I never thought that I would admit this to anyone, but, okay, here goes . . . I can’t get enough of this winter.

Seriously. I’m not being sarcastic. I really love it.

And, it has nothing to do with my meds, but everything to do with the Henry Aaron State Trail. And Seamus, my black Lab.

I started walking down there in the fall after my dog Harvey – a 13 year old Golden Retriever – died. See, we had known that Harv was going down hill for awhile, so we got a back up dog, the black lab, but, see, I had forgotten what a puppy was like, energywise, since for the past 6 years, Harvey was pretty much like an 80 pound cat.

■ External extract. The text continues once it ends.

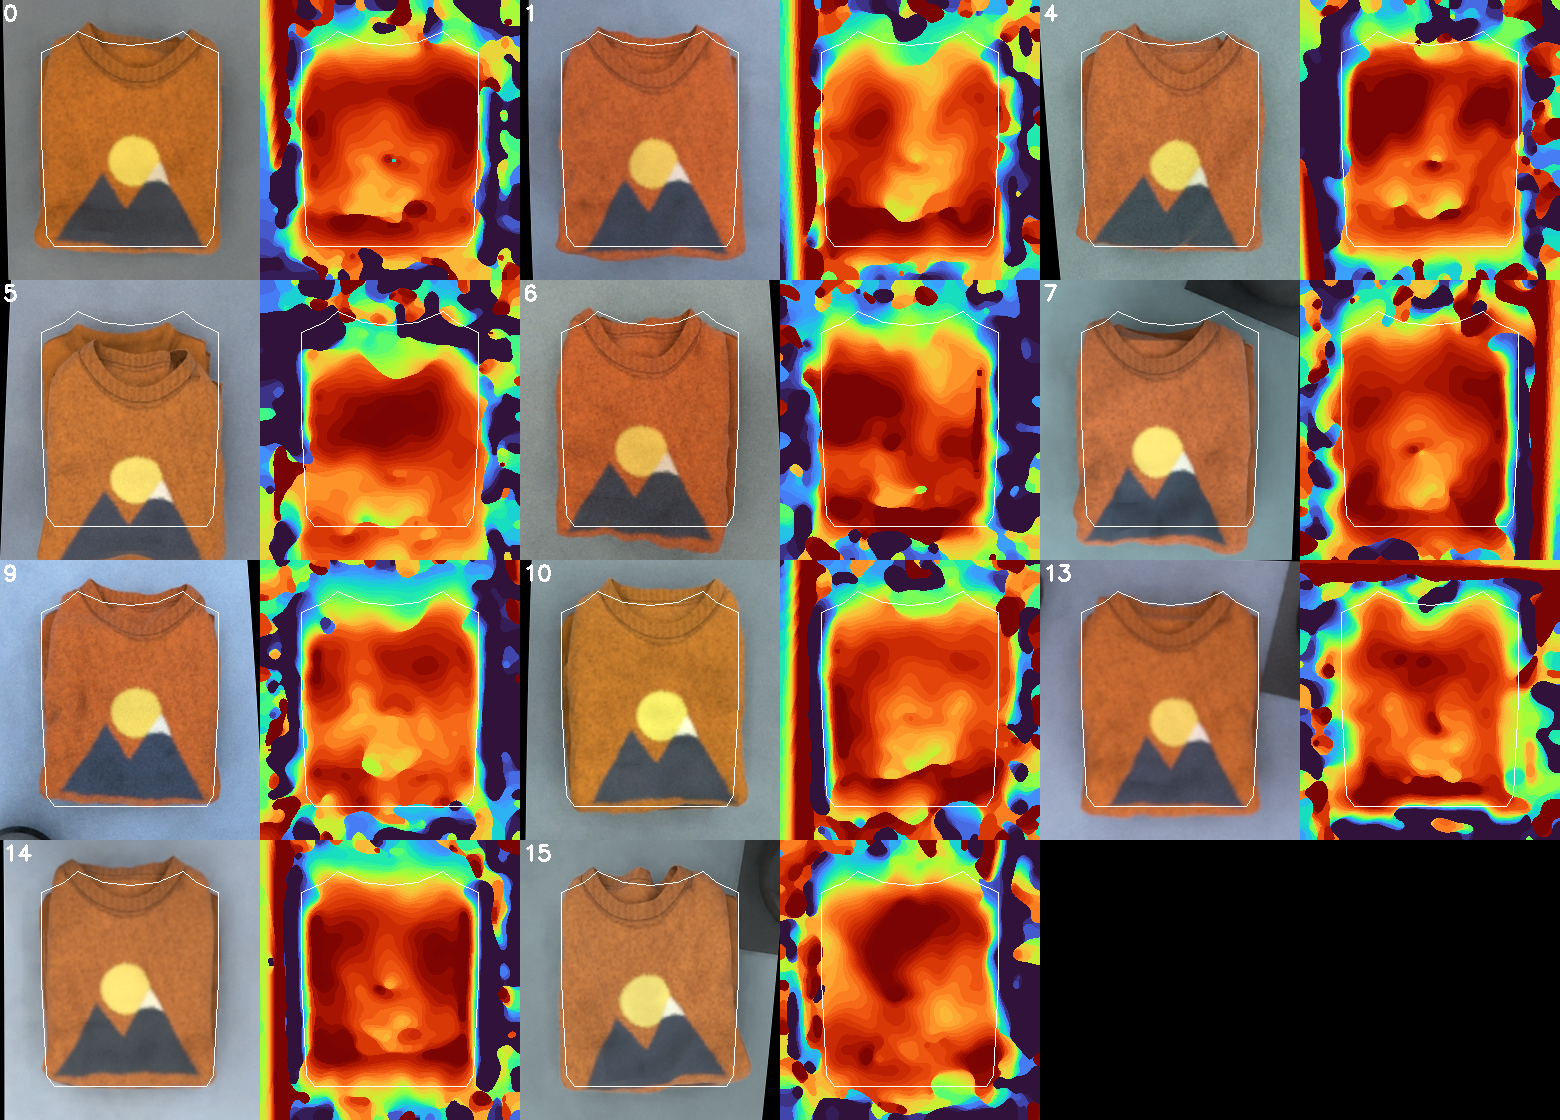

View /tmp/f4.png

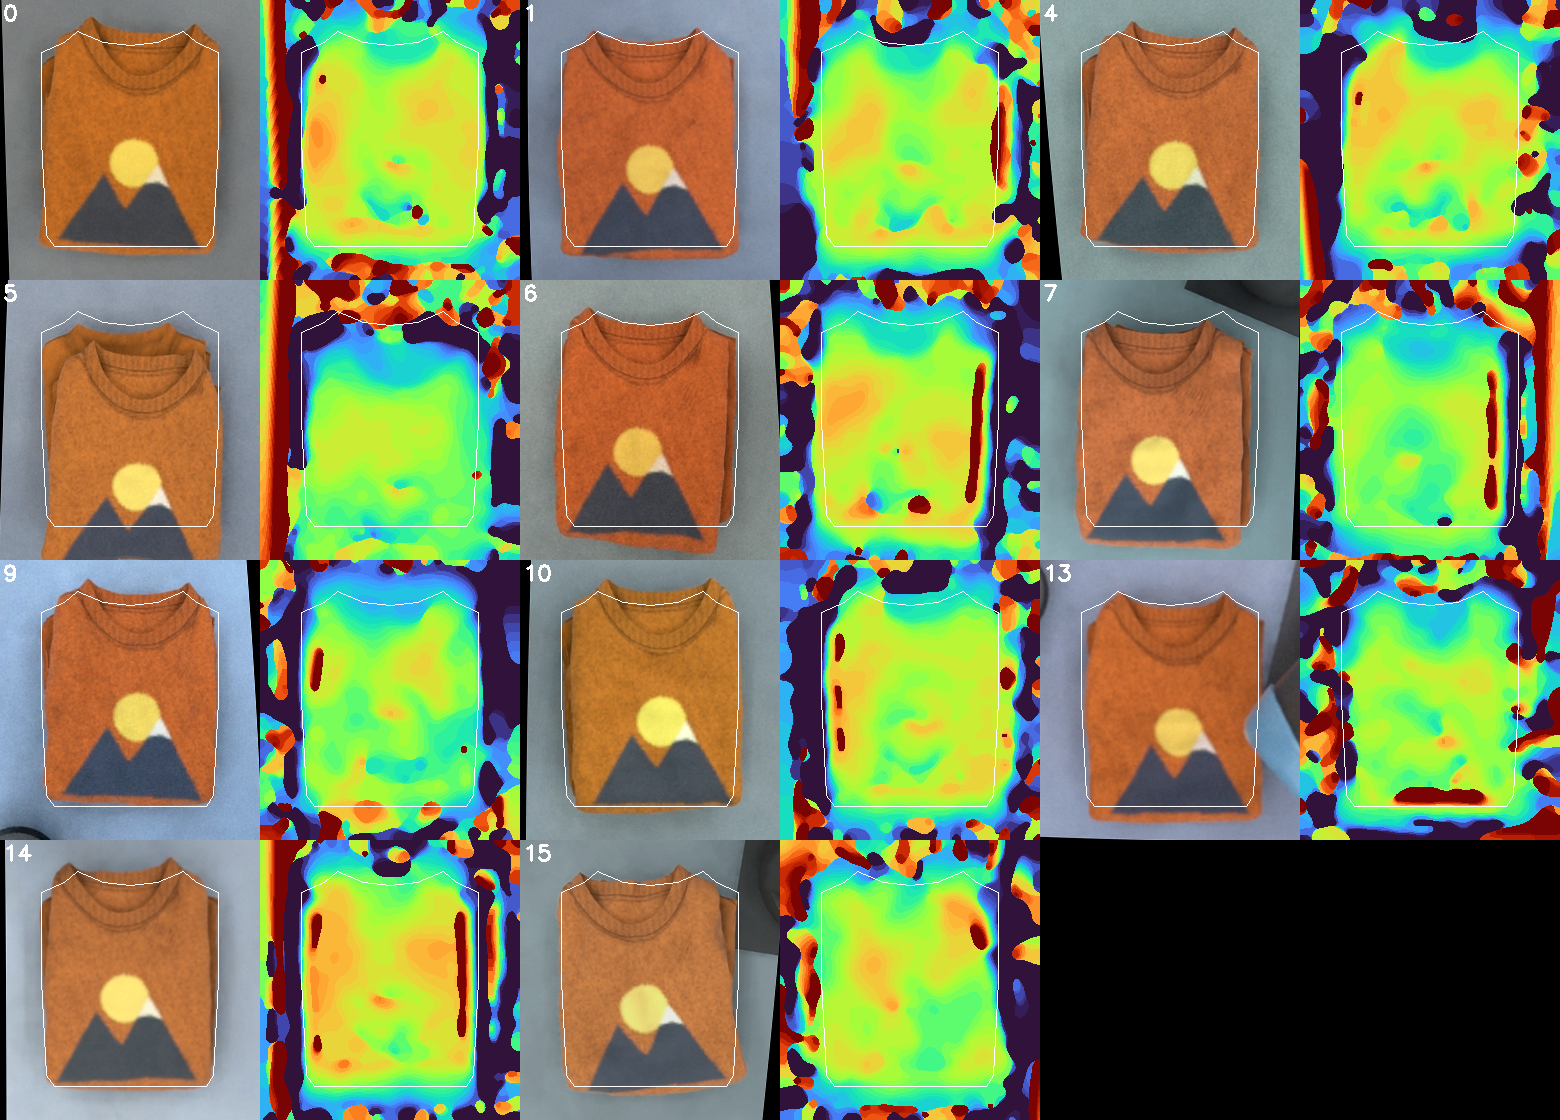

Seamus and his litter mates were born out in the wilds of Waukesha County on a 20 acre spread with a small lake and horses! Labrador Nirvana. What could I offer him? Oh, a double city lot with something that passed for a lawn and miles of concrete. Nice! My guilt-o-meter went into overdrive.

Walks around the neighborhood were all fine and dandy, but . . . this dog was wired for running and water and better yet, running into water. But where?

Enter the Hank. It met all the requirements. Close. Accessible. Water. Open spaces. Plenty of stuff to roll in and muck to muck in.

Oh, and let it be known that I always pick up after my dog – those Milwaukee Journal Sentinel bags are soo handy! And that he is never allowed to be off his lead. We met a Brittany Spaniel down on the river bank, once, ambling along, ignoring his owner who yelled and whistled in the parking lot. Some people!

Not only is the walk on the Hank great for the dog, it’s great for me. My doctor told me that I had to get more exercise. She recommended a tread mill. A tread mill? On a tread mill, I would never get to see leopard frogs, a north american mink, red-tailed hawks, great blue herons, salmon, brown trout, not to mention wild flowers, which I love, but Seamus only cares about when it comes time for him to pee.